I too am a veteran, of the Viet Nam conflict, where I served some 27 months in a combat role. I am classified as fully and permanently disabled with service connection. I currently get most of my healthcare through the Eugene VA clinic. I am a retired lawyer.

The VA was unprepared for the vast influx of veterans into the healthcare and disability compensation during and at the end of the Viet Nam war. Services were abysmal and staff-oriented, and it often took years to obtain a disability compensation rating. I have seen vast improvement since but the system still suffers from fundamental weaknesses that can only be cured by enactment of universal health care.

Although strides have been made recently in relevant regard, the major problem of the VA healthcare system is that it is not fully integrated with community health care. It was and to a large extent remains true that health care is delayed because of the VA's preference for providing services via VA staff. Far too often, vets are required to wait or travel long distances to obtain health care services that are readily available in the community.

Veteran organizations drastically oppose farming out health care to the community community because veterans without service-connected disabilities are only entitled to VA health care on a "beds available" basis. The only way to get VA health care services to them was to fight for more "beds" than were needed for the service-connected and to resist community health care for veterans. That war in Congress continues to this day under the veteran organizations' "save the VA" banner that aims to keep veteran health care inside the VA system at the expense of community care.

Universal health care (Medicare for All) is the inevitable solution to this problem but we have to fight both the veteran service organizations and the insurance industry to get there. I don't expect to live long enough to see it.

Another barrier is that until recently, the VA's benefits program remained paper-based rather than electronic. The health care system has been building a digital system for many years, but recently took a major hit when someone in the VA decided to phase out the existing electronic system and rebuild its veteran user interface from the ground up. The Roseburg health care system has been one of the guinea pig portions of the system. For more than a year, we lost our ability to communicate with health care staff via secure email. That finally came back last week. But bugs are still blocking the ability to renew prescriptions. VA support staff are still telling us to tell pharmacy services what prescriptions need renewed by secure email, which hasn't worked until last week. That of course shifted most communications to the Rosburg switchboard with voice operators, resulting in interminable phone queue wait times.

And the user interface for the new system has an absolutely incompetent design. For example, prescription refills under the MyHealtheVet system was just a matter of checking boxes in a single column for a list of prescriptions then hitting a refill button. Under the replacement system, a separate process must be launched for each individual prescription that takes over a minute to complete. For my 25 or so prescriptions under the old system: under three minutes to refill all needed prescriptions; under the new system over a half hour.

Our health records that we could review under the MyHealtheVet program are also no longer available with the new system.

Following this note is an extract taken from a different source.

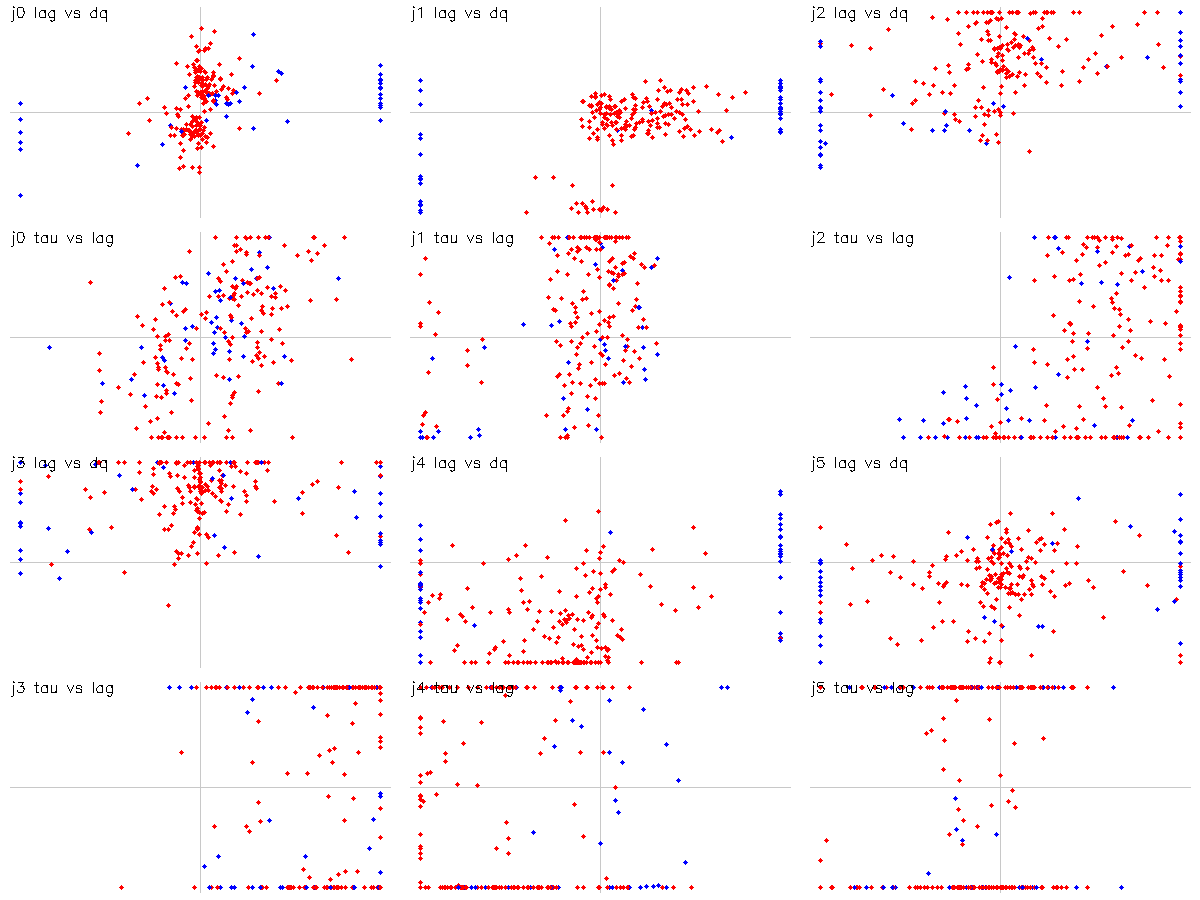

It is a guiding principle of software design that changes to the user interface must be only incremental to preserve user ability. But the people who are designing and building the new system have a bad case of "not invented here" as far as the MyHealtheVet system, forcing radical change on users for far worse service. The new service is very slow and is a total kludge. Too often, all we get is a "try again later" message.

It's also noteworthy that design team communication with veteran users has been non-existent and that local staff have been driven nuts by these problems. To this day, we have never been told how long to expect to be without services. VA fell down badly on the new system. I'd very much like to see the Inspector General looking into it. It's a major boondoggle. And I'd very much like to get the MyHealtheVet program back. (It's still in use for most of the VA system.)

Best regards,

Paul E. Merrell, J.D.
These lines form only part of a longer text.